If the article is good and needs no changes, simply respond with "Looks good".`;
const criticAgent = async (state) => {
const { article, revisionCount } = state;
console.log(`--- criticAgent: Entered with revision: ${revisionCount} ---`);
const response = await llm.invoke([
new SystemMessage(criticSystemPrompt),
new HumanMessage(
`Please review this article and provide specific feedback for improvement:\n\n${article}`
)
]);
const feedback = response.content;
const needsImprovement = !feedback.toLowerCase().includes("looks good");
let newRevisionCount = revisionCount;
if (needsImprovement) {
newRevisionCount = revisionCount + 1;
console.log(
`--- criticAgent: Improvement needed.
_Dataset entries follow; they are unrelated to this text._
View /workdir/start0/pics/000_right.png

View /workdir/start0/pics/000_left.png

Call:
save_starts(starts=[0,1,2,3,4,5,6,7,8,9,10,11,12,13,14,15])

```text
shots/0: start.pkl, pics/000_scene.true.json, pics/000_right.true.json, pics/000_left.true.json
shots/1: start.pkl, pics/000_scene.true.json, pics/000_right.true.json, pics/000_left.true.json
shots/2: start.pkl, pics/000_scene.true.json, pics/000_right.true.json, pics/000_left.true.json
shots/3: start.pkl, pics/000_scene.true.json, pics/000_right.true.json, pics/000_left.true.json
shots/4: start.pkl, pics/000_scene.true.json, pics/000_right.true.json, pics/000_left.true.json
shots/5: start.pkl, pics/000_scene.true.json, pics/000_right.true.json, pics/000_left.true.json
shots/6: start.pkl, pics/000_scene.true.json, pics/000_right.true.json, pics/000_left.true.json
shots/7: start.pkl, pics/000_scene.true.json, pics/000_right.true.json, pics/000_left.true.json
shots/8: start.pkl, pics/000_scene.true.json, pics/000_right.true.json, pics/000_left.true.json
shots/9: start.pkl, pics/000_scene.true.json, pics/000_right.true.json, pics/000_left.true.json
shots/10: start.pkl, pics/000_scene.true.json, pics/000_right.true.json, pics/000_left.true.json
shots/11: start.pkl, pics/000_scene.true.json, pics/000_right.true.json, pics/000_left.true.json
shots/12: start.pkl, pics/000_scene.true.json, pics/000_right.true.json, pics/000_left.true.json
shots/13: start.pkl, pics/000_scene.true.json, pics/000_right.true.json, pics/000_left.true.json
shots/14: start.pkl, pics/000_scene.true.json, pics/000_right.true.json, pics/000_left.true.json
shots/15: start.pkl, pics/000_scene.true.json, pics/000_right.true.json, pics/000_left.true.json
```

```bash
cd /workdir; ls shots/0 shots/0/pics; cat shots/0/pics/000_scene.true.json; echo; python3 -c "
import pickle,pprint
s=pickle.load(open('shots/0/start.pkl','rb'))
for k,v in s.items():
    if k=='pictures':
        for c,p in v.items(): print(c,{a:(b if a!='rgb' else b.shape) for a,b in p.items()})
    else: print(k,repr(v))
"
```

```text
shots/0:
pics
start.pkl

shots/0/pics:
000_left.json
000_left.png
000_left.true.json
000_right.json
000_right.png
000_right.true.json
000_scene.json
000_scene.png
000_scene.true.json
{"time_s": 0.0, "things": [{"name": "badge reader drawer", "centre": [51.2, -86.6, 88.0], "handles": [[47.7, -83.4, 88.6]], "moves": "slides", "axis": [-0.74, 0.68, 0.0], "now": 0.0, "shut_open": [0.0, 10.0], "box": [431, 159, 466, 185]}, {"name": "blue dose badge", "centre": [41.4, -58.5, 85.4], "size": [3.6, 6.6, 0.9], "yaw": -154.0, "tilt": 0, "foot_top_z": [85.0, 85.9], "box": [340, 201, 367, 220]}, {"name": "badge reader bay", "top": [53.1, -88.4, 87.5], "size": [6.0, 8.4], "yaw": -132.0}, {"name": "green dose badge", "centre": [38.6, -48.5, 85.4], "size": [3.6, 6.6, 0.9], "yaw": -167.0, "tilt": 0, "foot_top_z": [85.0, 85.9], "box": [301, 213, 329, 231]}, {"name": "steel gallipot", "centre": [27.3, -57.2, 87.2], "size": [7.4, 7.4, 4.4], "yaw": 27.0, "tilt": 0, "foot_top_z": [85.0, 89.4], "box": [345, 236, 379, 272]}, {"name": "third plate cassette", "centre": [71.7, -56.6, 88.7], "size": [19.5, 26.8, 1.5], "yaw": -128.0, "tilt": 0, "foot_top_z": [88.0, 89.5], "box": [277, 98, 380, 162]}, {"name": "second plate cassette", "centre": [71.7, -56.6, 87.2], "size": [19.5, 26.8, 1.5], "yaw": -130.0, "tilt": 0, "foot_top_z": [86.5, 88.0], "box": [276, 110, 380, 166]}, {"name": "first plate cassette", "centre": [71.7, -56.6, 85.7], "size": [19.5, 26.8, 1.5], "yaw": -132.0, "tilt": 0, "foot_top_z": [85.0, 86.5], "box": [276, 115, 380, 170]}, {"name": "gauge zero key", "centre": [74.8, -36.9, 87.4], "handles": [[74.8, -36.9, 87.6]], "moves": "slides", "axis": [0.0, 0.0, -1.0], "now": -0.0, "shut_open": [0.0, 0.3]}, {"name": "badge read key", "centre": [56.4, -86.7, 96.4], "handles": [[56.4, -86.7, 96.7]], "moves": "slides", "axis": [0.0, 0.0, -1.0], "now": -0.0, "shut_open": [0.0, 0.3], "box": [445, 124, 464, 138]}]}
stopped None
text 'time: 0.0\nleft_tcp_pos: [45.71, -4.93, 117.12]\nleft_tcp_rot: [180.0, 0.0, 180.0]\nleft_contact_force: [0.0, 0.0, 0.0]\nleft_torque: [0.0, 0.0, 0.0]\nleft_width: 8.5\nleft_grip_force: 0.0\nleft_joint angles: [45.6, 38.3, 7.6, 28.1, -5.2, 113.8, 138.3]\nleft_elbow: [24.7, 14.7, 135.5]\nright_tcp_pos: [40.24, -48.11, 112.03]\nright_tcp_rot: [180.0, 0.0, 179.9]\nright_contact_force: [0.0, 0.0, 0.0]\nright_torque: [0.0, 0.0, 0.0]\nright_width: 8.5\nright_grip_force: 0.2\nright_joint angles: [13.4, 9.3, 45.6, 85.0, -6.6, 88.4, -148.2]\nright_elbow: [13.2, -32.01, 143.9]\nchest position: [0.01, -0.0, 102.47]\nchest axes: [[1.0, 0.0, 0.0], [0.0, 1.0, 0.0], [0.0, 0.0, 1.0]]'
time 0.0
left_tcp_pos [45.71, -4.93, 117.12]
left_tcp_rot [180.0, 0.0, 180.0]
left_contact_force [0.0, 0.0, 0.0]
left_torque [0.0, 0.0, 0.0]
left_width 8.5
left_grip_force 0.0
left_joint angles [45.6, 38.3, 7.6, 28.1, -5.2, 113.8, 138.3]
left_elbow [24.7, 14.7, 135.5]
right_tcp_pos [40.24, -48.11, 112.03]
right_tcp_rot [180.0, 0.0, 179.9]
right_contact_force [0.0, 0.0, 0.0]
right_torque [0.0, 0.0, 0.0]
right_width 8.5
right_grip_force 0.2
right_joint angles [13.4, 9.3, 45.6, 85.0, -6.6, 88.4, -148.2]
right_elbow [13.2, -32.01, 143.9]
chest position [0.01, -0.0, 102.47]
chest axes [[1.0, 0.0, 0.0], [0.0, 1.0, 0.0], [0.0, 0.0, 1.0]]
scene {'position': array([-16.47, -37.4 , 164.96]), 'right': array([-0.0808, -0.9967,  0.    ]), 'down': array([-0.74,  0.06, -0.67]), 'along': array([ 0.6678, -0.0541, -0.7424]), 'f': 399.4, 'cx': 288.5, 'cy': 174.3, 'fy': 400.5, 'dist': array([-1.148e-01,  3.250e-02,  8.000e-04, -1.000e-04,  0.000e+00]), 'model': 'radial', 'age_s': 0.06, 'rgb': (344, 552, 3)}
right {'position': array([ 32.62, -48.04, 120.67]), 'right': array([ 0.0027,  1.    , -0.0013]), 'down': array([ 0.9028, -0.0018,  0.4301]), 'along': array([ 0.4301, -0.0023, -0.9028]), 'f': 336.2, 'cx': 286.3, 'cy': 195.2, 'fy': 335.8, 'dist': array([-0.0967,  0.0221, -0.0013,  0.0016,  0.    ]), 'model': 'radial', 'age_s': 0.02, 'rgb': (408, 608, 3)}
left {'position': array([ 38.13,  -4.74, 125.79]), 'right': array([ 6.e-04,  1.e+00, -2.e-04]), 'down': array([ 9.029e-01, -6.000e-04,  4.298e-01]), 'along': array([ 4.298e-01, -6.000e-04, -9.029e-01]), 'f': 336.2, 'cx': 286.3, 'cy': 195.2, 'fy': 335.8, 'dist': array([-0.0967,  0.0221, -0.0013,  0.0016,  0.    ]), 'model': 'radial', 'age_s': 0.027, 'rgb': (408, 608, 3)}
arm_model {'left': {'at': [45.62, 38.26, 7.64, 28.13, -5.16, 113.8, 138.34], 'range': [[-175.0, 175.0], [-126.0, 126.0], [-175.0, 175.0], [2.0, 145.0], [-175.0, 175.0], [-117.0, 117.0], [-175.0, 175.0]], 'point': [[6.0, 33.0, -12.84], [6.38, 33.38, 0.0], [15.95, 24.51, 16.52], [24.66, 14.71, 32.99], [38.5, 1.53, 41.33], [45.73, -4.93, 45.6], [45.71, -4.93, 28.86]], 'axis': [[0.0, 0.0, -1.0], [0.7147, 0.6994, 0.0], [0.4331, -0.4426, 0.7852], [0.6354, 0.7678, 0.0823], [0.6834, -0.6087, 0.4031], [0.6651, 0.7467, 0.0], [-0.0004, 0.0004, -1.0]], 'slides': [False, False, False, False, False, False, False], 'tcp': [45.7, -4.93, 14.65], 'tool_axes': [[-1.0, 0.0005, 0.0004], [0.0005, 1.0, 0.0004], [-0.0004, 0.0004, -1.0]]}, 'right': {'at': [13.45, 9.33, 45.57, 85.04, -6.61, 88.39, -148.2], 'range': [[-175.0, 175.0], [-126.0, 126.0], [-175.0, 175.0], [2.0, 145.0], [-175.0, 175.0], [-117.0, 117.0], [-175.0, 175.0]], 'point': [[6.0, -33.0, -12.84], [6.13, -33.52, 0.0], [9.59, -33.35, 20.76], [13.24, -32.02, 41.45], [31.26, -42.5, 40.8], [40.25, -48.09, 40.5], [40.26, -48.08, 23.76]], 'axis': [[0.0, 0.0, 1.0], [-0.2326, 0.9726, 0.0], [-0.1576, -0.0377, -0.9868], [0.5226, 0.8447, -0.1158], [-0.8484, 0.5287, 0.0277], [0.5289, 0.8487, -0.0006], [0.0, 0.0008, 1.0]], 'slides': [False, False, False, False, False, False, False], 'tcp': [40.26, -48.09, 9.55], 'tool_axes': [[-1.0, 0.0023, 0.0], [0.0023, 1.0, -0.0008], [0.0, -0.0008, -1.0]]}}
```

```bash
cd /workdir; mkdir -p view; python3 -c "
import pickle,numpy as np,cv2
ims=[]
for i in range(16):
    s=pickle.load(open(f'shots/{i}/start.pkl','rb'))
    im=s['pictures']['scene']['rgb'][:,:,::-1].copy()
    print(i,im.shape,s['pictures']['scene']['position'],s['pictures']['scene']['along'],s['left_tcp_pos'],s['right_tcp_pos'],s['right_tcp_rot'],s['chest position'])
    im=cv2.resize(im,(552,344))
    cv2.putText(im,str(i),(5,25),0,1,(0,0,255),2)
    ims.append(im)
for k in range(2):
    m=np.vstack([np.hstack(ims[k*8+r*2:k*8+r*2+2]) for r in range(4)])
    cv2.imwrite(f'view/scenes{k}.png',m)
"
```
New revisionCount: ${newRevisionCount} ---`
);
return {
feedback,
needsImprovement: true,
revisionCount: newRevisionCount
};
} else {
console.log("--- criticAgent: Article looks good. ---");
return {
feedback,
needsImprovement: false,
revisionCount: revisionCount
};
}
};
Step 5: Building the Workflow
Now let’s connect all agents in a workflow that iterates until the critic is satisfied with the article or until we reach a maximum of three iterations:
// Define the state schema with appropriate annotations
const ContentWorkflowState = Annotation.Root({
topic: Annotation(),
facts: Annotation({
default: () => ""
}),
article: Annotation({
default: () => ""
}),
feedback: Annotation({
default: () => ""
}),
needsImprovement: Annotation({
default: () => false
}),
revisionCount: Annotation({ default: () => 0 })
});
// Build the workflow graph
const contentWorkflow = new StateGraph(ContentWorkflowState)
.addNode("researchAgent", researchAgent)
.addNode("writerAgent", writerAgent)
.addNode("criticAgent", criticAgent)
// Set up the initial flow: research -> write -> critique
.addEdge("__start__", "researchAgent")
.addEdge("researchAgent", "writerAgent")
.addEdge("writerAgent", "criticAgent")
// Add conditional logic: either end or go back to writer for revisions
.addConditionalEdges("criticAgent", (state) => {
if (state.needsImprovement && state.revisionCount <= MAX_REVISION_CYCLES) {
console.log(
"--- Conditional Edge: Routing to writerAgent for improvement ---"
);
return "writerAgent";
} else {
if (state.needsImprovement && state.revisionCount > MAX_REVISION_CYCLES) {
console.log(
"--- Conditional Edge: Max revisions reached. Routing to end ---"
);
} else {
console.log(
"--- Conditional Edge: No improvement needed. Routing to end ---"
);
}
return "__end__";
}
})
.compile();
Step 6: Testing the Workflow
To see how our workflow functions, let’s run it and examine the output:
// The invoke function returns the final state
// Let's add some code to track the iterations for demonstration purposes
console.log("starting agent workflow");
let currentState = {
topic: "LangGraph and Multi-Agent Systems",
revisionCount: 0
};
const finalState = await contentWorkflow.invoke(currentState).catch((error) => {
console.error("\n--- Workflow Invocation Error ---");
console.error("Error details:", error);
});
if (finalState) {
console.log("\n--- Result ---\n");
console.log("\nArticle:", finalState.article);
} else {
console.log(
"\n--- Workflow did not complete successfully or an error occurred ---"
);
}
This example demonstrates how LangGraph can be used to create a sophisticated multi-agent workflow. Each agent has a specific role defined by a system prompt, and the workflow iterates until the critic is satisfied with the article. The key benefits of using LangGraph for this type of workflow include:
- Explicit flow control between agents
- State persistence between iterations
- Conditional branching based on agent outputs
- Modular design that allows for easy agent replacement or modification
Conclusion
LangGraph.js is a versatile framework for building AI workflows. Its graph-based design, modularity, and advanced features like persistence and human-in-the-loop make it an excellent choice for developers. Start experimenting with LangGraph today and unlock the potential of AI workflows!